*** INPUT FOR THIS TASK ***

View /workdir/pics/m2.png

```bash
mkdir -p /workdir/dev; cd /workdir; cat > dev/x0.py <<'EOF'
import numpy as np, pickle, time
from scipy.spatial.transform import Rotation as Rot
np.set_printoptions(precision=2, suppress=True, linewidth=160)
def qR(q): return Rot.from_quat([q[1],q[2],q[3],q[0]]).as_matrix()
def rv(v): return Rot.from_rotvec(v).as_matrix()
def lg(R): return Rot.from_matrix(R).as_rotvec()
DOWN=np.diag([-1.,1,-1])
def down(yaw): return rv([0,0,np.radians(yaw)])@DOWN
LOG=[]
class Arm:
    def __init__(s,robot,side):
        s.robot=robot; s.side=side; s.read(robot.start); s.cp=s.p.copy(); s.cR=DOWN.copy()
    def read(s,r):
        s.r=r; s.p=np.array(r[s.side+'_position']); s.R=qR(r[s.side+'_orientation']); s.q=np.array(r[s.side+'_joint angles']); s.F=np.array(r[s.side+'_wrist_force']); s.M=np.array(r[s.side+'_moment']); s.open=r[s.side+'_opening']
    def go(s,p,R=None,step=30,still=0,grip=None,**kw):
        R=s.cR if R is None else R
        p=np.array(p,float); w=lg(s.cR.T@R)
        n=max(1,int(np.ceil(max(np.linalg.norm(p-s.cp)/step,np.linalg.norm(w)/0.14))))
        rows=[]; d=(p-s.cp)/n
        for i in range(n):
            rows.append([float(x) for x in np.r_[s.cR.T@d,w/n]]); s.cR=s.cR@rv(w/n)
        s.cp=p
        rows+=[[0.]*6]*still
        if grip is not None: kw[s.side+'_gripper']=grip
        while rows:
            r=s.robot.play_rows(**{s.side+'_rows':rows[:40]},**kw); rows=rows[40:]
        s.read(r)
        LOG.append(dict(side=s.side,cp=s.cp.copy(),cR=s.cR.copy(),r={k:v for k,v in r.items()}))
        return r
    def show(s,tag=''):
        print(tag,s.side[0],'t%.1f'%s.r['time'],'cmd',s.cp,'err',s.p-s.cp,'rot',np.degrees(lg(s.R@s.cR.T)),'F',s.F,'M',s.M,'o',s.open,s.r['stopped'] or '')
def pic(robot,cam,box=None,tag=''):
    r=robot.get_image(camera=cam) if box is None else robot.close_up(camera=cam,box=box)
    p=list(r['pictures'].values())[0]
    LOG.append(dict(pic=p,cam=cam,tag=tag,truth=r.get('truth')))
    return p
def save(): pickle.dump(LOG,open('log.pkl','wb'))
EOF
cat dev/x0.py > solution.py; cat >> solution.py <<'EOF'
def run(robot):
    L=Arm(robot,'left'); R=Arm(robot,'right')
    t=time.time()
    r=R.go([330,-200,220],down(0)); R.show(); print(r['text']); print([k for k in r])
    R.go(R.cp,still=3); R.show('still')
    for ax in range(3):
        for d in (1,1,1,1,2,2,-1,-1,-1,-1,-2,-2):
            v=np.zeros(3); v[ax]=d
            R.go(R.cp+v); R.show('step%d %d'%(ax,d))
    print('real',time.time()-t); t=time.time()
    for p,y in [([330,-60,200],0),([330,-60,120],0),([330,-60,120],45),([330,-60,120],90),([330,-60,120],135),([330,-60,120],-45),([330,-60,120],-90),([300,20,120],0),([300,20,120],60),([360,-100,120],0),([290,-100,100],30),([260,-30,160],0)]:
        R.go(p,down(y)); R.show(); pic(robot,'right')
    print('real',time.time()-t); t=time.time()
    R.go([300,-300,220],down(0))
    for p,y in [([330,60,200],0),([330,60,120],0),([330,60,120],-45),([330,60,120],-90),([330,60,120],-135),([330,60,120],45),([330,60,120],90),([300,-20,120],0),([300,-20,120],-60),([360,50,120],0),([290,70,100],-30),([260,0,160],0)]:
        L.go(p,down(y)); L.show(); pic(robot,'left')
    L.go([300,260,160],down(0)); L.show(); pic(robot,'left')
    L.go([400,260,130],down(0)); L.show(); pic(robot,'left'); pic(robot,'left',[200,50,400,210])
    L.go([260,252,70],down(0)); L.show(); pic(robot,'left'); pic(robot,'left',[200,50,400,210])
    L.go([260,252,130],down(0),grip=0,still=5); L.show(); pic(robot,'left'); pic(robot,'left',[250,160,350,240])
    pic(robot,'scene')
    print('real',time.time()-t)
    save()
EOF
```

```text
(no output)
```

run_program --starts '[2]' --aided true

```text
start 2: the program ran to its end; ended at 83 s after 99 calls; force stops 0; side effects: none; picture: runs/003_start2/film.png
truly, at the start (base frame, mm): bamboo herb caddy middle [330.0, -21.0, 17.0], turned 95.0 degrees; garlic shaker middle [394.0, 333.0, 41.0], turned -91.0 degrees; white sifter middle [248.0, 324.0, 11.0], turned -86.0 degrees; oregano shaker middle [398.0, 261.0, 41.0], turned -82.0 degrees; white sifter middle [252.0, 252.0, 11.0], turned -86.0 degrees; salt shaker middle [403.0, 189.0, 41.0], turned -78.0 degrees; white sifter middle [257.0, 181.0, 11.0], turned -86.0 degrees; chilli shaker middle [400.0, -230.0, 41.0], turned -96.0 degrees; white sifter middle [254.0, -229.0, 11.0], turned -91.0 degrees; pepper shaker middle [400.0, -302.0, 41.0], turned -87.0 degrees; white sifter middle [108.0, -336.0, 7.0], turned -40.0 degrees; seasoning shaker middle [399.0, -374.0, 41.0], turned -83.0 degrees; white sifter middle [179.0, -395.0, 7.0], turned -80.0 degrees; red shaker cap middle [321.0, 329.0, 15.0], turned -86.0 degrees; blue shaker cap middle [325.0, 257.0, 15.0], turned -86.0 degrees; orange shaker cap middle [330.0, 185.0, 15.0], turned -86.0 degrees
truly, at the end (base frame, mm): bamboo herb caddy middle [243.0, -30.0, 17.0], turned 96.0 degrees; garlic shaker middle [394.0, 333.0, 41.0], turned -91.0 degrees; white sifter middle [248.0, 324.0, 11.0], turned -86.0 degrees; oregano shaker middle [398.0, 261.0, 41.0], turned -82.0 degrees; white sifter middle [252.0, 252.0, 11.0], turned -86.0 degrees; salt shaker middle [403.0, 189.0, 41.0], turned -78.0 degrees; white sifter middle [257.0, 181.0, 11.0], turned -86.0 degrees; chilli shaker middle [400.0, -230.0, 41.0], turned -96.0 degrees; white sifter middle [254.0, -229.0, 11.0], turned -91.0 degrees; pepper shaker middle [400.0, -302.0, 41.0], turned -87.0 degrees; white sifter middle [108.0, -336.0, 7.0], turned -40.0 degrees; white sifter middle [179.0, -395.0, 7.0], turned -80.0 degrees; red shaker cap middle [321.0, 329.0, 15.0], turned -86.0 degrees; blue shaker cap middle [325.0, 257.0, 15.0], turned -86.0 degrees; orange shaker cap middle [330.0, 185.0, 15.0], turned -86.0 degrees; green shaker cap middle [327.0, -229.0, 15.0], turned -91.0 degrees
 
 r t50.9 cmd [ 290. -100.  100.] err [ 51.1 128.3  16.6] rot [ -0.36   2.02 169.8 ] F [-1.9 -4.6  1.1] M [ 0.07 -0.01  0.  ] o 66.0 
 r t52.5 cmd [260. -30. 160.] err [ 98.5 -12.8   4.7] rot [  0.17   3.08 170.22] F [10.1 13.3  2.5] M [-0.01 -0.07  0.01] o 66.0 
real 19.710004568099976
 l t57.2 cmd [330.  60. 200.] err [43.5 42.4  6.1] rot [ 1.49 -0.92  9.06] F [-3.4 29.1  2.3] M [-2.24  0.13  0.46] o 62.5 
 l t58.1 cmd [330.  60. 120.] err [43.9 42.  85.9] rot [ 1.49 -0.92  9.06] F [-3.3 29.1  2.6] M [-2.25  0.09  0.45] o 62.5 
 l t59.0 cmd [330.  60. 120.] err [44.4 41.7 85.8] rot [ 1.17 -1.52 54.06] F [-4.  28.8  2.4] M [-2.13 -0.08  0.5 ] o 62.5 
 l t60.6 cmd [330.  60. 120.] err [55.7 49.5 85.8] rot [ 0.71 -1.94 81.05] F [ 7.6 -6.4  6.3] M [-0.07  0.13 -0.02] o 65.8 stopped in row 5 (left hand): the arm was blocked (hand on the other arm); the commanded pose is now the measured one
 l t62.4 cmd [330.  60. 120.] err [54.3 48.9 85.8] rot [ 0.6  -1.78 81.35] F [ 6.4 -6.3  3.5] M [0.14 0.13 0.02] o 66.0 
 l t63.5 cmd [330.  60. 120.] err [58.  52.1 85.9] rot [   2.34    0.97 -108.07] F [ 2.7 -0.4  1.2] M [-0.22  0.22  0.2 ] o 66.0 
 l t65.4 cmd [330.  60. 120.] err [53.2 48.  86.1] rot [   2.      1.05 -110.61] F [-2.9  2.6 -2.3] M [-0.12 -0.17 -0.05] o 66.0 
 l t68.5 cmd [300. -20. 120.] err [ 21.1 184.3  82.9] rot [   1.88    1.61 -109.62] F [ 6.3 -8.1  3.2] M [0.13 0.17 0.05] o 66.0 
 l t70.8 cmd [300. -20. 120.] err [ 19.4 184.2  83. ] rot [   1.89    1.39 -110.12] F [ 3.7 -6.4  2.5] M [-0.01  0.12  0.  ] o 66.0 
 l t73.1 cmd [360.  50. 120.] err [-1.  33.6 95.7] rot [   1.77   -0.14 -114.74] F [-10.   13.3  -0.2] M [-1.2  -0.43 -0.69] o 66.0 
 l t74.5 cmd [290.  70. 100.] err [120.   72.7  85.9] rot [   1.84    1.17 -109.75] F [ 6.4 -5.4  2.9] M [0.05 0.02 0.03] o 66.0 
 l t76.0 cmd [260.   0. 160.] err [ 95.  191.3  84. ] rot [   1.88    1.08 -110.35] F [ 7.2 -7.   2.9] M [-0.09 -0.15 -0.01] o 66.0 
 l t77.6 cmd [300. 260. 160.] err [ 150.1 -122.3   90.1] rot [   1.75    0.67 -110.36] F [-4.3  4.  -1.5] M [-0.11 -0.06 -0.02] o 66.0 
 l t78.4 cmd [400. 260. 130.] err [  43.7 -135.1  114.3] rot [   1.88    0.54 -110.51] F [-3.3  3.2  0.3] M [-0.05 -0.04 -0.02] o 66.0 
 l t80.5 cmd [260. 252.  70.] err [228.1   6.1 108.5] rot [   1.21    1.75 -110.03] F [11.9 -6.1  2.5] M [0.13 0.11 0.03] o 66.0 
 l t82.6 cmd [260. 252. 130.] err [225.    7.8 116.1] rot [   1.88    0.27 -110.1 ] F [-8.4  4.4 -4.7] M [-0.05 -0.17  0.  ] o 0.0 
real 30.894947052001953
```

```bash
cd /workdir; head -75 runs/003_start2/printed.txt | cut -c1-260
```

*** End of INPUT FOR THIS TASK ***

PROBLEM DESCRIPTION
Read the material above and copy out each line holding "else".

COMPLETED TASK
        R=s.cR if R is None else R
    r=robot.get_image(camera=cam) if box is None else robot.close_up(camera=cam,box=box)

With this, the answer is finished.